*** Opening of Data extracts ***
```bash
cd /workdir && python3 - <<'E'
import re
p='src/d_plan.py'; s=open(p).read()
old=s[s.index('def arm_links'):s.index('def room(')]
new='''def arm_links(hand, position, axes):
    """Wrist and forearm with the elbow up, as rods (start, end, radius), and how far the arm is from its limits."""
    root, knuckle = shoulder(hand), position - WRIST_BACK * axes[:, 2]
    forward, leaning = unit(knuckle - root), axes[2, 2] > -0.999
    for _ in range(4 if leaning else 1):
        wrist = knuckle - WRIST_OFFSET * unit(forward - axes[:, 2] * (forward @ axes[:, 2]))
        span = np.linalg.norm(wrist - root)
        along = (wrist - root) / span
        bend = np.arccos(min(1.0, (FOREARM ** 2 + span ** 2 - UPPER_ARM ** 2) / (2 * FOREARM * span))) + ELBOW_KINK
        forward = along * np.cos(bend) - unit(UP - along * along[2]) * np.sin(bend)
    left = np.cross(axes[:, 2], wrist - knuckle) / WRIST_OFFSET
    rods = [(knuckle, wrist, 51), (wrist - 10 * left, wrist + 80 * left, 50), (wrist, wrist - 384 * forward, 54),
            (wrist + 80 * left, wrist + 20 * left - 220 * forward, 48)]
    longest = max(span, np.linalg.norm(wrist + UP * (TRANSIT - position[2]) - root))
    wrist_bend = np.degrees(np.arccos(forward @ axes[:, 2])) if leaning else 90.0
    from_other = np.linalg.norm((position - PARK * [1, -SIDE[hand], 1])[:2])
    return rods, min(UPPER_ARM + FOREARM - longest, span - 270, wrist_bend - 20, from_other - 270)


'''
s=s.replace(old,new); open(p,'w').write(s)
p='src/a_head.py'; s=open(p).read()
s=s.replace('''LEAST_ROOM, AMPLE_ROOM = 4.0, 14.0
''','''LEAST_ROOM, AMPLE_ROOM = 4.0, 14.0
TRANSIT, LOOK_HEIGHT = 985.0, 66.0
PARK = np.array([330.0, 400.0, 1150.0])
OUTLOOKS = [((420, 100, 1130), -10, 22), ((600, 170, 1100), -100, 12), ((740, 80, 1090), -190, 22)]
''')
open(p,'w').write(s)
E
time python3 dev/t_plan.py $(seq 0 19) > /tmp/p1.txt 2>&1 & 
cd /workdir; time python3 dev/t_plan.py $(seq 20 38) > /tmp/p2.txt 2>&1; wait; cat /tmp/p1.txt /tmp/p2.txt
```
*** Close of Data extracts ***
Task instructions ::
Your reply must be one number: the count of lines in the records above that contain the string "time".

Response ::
2